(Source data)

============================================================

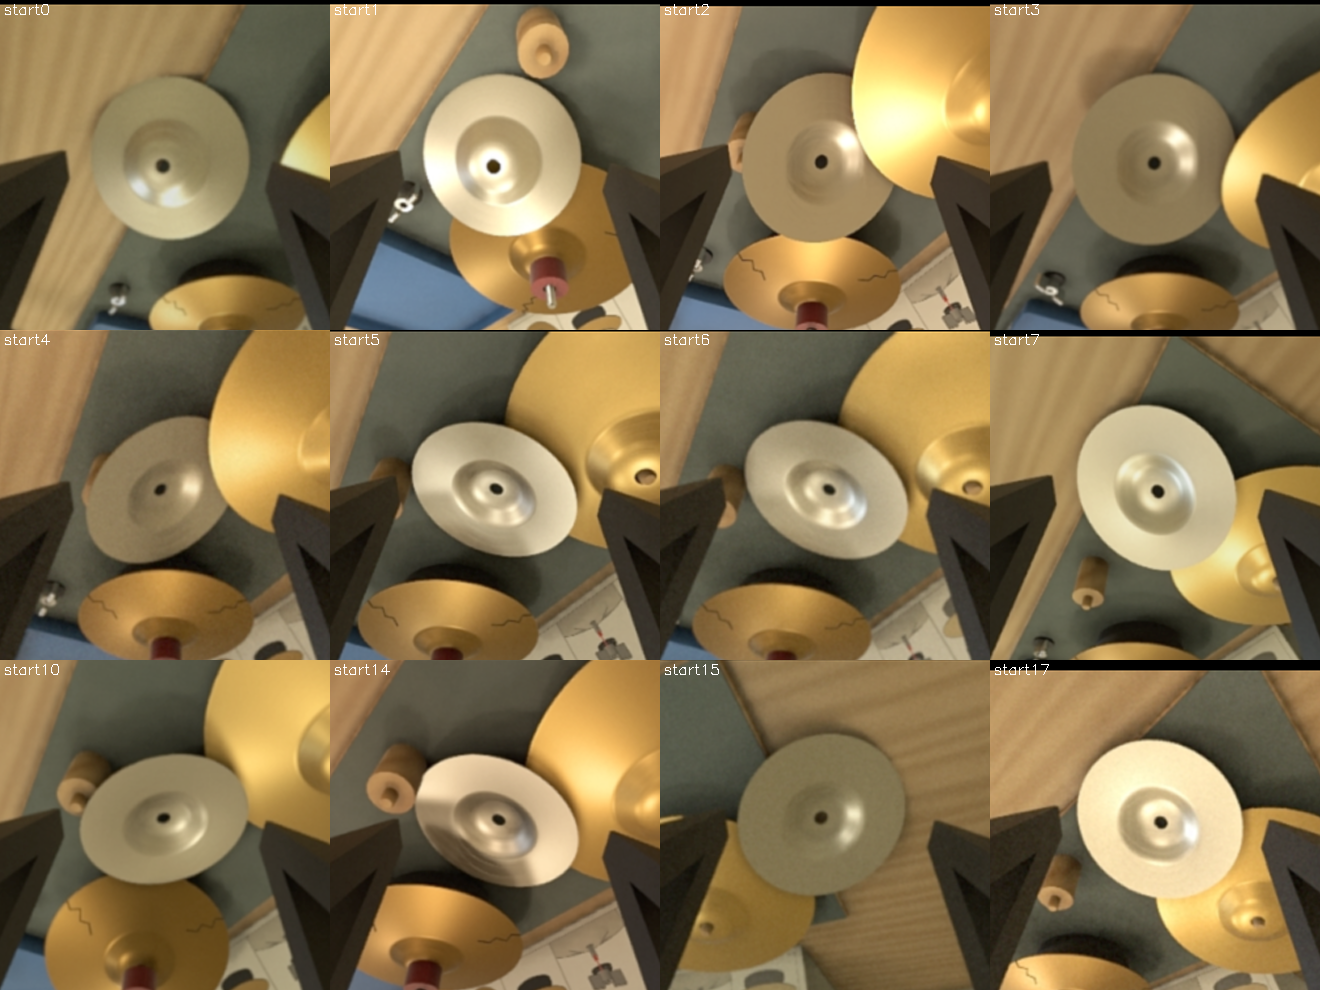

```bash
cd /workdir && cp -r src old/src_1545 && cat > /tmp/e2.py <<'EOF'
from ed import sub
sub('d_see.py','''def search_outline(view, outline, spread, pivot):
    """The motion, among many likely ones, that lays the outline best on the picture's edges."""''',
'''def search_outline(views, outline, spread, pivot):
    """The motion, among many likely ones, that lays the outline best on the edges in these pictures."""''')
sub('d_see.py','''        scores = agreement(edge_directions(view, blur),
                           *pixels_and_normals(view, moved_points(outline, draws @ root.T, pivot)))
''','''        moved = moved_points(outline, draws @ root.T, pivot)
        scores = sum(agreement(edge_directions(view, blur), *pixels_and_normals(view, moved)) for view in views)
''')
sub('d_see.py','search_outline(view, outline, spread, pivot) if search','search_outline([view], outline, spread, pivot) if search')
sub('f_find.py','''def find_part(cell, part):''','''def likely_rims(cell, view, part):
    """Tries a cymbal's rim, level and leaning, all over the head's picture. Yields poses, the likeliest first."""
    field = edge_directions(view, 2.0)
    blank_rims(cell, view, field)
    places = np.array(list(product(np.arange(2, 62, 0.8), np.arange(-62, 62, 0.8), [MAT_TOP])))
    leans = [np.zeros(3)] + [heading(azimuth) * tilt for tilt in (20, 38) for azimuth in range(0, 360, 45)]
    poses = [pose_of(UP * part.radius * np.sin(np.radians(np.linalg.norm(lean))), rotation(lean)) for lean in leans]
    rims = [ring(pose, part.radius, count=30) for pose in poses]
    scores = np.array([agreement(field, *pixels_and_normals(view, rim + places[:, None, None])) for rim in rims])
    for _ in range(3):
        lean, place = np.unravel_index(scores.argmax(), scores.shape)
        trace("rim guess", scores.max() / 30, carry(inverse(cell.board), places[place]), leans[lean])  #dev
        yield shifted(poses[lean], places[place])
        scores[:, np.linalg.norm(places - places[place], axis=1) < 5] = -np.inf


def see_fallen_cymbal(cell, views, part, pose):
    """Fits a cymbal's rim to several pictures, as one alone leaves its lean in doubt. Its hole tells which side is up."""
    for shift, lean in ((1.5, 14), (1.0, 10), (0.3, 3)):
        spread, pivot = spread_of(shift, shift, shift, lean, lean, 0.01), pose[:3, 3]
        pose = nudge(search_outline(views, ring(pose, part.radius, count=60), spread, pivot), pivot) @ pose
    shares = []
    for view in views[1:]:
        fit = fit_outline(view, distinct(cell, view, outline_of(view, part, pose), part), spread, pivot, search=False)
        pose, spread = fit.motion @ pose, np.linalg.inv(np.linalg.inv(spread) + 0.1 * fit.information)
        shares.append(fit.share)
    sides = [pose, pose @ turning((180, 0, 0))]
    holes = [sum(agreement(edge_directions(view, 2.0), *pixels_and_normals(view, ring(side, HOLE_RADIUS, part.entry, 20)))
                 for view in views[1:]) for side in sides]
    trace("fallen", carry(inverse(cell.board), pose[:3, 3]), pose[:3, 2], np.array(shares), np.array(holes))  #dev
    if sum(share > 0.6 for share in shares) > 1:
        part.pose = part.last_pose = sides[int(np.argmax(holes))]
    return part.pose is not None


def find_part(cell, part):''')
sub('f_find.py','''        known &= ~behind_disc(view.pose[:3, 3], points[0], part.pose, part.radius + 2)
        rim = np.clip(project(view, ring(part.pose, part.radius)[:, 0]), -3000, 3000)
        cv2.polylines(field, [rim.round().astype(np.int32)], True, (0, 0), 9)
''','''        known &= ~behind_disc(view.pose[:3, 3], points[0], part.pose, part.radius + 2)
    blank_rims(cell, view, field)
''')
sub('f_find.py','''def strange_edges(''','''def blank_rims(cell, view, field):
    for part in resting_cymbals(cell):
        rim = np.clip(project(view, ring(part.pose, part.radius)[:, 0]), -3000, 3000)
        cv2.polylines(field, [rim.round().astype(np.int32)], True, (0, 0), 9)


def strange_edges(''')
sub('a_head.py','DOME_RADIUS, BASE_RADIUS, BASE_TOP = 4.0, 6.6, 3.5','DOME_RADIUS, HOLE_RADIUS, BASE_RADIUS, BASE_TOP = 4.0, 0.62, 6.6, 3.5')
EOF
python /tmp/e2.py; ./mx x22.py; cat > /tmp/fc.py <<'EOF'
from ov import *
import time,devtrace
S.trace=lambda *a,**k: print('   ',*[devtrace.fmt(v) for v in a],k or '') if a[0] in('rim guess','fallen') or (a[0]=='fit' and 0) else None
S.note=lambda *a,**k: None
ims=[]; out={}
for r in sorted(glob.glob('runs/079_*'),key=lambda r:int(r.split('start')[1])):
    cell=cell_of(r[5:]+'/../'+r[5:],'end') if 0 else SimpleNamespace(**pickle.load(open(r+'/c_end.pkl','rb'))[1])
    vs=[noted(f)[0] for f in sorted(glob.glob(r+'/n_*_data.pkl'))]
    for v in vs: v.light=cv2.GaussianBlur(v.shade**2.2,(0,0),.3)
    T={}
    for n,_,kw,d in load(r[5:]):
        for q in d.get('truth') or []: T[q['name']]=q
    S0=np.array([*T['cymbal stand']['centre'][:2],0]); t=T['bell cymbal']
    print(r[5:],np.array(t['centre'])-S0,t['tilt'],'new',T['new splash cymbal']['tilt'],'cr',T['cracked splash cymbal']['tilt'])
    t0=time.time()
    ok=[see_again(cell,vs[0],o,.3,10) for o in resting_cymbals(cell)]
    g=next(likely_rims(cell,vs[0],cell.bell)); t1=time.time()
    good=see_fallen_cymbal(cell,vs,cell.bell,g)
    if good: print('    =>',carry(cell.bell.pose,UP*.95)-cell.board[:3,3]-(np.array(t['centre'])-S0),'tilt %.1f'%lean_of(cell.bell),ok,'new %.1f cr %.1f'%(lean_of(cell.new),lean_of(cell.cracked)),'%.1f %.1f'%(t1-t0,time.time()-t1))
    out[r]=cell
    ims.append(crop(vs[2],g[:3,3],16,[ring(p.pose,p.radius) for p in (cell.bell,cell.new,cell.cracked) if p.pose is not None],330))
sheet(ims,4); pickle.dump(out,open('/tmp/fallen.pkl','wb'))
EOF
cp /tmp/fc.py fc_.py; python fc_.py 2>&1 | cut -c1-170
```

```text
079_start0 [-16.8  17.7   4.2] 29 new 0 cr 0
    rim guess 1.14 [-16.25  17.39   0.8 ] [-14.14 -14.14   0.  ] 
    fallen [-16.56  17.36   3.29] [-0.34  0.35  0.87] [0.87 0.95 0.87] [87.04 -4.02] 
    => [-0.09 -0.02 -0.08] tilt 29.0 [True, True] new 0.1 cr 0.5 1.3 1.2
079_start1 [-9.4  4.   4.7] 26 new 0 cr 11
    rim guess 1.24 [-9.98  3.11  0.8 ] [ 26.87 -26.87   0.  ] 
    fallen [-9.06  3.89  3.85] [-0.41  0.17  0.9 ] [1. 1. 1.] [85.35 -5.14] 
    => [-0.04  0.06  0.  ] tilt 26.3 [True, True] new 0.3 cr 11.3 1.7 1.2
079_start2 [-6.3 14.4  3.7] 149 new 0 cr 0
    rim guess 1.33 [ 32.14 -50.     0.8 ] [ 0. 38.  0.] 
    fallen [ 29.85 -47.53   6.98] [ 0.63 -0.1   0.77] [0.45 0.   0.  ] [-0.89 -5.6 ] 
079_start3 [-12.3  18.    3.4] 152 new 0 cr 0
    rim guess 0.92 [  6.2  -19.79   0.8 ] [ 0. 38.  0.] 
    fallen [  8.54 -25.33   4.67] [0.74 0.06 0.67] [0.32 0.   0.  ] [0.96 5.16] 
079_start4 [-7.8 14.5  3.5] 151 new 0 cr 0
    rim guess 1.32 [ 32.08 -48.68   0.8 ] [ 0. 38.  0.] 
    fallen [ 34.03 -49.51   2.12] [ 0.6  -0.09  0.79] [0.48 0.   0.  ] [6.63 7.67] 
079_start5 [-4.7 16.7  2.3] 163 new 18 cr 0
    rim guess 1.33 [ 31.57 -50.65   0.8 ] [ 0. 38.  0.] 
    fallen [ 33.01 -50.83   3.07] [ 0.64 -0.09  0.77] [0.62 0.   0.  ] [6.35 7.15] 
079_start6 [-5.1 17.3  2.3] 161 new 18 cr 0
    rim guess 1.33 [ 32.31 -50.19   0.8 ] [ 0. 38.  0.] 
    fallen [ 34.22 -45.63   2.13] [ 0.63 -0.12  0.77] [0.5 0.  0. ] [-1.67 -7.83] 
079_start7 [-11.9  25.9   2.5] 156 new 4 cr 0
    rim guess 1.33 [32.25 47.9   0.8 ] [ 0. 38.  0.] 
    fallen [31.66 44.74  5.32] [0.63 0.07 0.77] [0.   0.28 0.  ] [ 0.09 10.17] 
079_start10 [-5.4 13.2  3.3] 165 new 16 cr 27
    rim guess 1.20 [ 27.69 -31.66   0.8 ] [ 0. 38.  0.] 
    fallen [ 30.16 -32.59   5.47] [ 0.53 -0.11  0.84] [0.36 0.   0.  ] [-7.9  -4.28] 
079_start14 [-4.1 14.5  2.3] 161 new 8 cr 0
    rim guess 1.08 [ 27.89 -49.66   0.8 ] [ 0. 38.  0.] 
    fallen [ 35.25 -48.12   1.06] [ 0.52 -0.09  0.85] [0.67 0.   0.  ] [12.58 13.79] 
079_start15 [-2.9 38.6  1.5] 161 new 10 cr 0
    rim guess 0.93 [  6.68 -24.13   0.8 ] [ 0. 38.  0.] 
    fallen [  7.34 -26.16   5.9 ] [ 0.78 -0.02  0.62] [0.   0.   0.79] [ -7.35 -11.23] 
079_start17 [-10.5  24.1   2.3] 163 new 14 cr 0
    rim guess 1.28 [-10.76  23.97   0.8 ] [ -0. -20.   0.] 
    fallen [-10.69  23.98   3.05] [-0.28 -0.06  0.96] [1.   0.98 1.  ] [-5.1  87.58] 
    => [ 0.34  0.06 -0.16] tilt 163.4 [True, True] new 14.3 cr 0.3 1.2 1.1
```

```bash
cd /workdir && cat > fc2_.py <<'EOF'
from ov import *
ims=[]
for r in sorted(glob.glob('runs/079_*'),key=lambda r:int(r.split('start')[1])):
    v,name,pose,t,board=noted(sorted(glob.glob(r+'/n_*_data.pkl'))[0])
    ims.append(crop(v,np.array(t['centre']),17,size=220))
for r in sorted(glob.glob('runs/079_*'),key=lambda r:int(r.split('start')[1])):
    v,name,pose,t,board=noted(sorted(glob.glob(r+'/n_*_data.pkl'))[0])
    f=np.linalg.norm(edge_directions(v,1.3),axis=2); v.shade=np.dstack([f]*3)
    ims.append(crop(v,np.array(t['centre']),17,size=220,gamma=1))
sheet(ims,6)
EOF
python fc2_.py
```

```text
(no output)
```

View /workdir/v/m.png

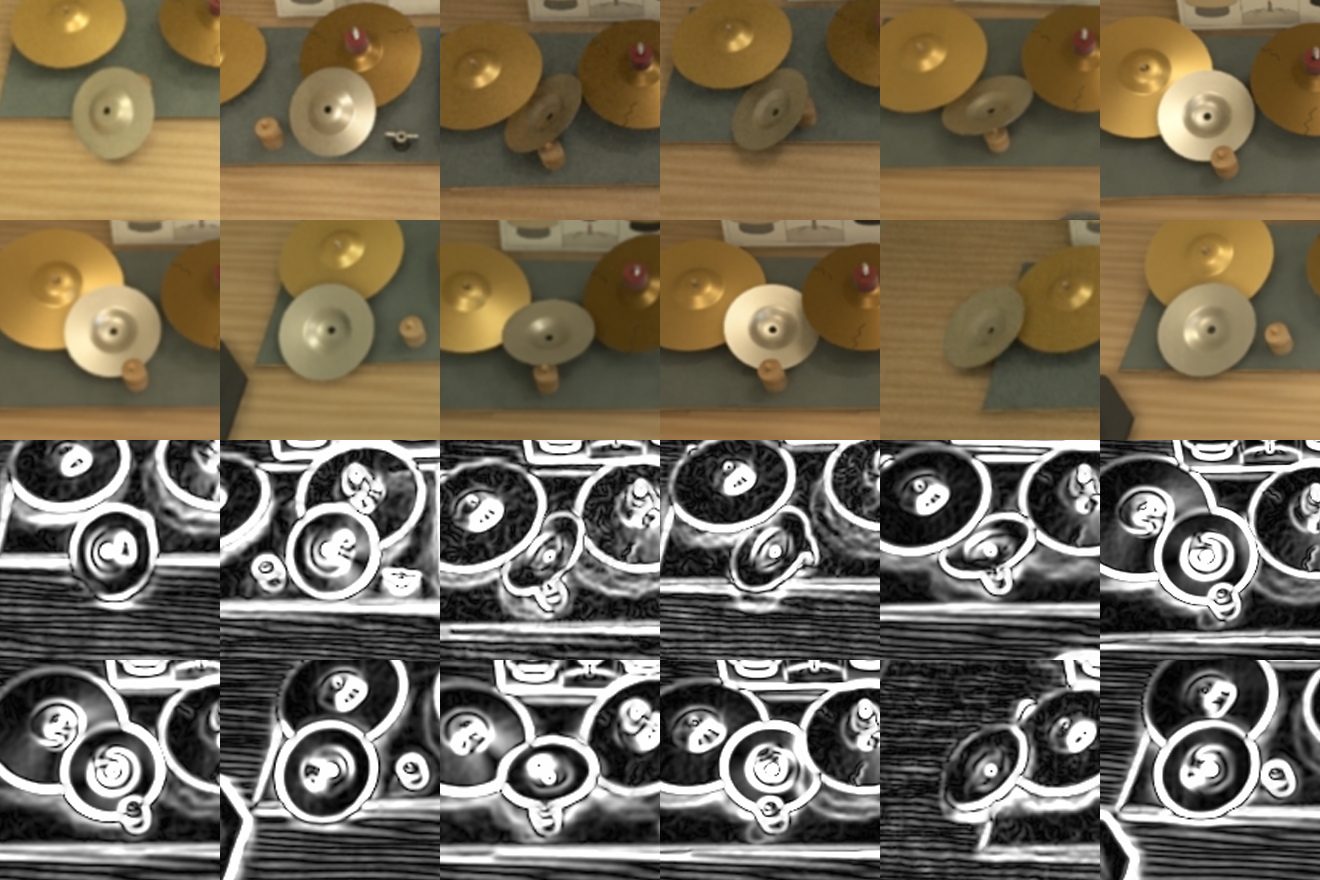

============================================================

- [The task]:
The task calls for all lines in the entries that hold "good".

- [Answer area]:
    good=see_fallen_cymbal(cell,vs,cell.bell,g)
    if good: print('    =>',carry(cell.bell.pose,UP*.95)-cell.board[:3,3]-(np.array(t['centre'])-S0),'tilt %.1f'%lean_of(cell.bell),ok,'new %.1f cr %.1f'%(lean_of(cell.new),lean_of(cell.cracked)),'%.1f %.1f'%(t1-t0,time.time()-t1))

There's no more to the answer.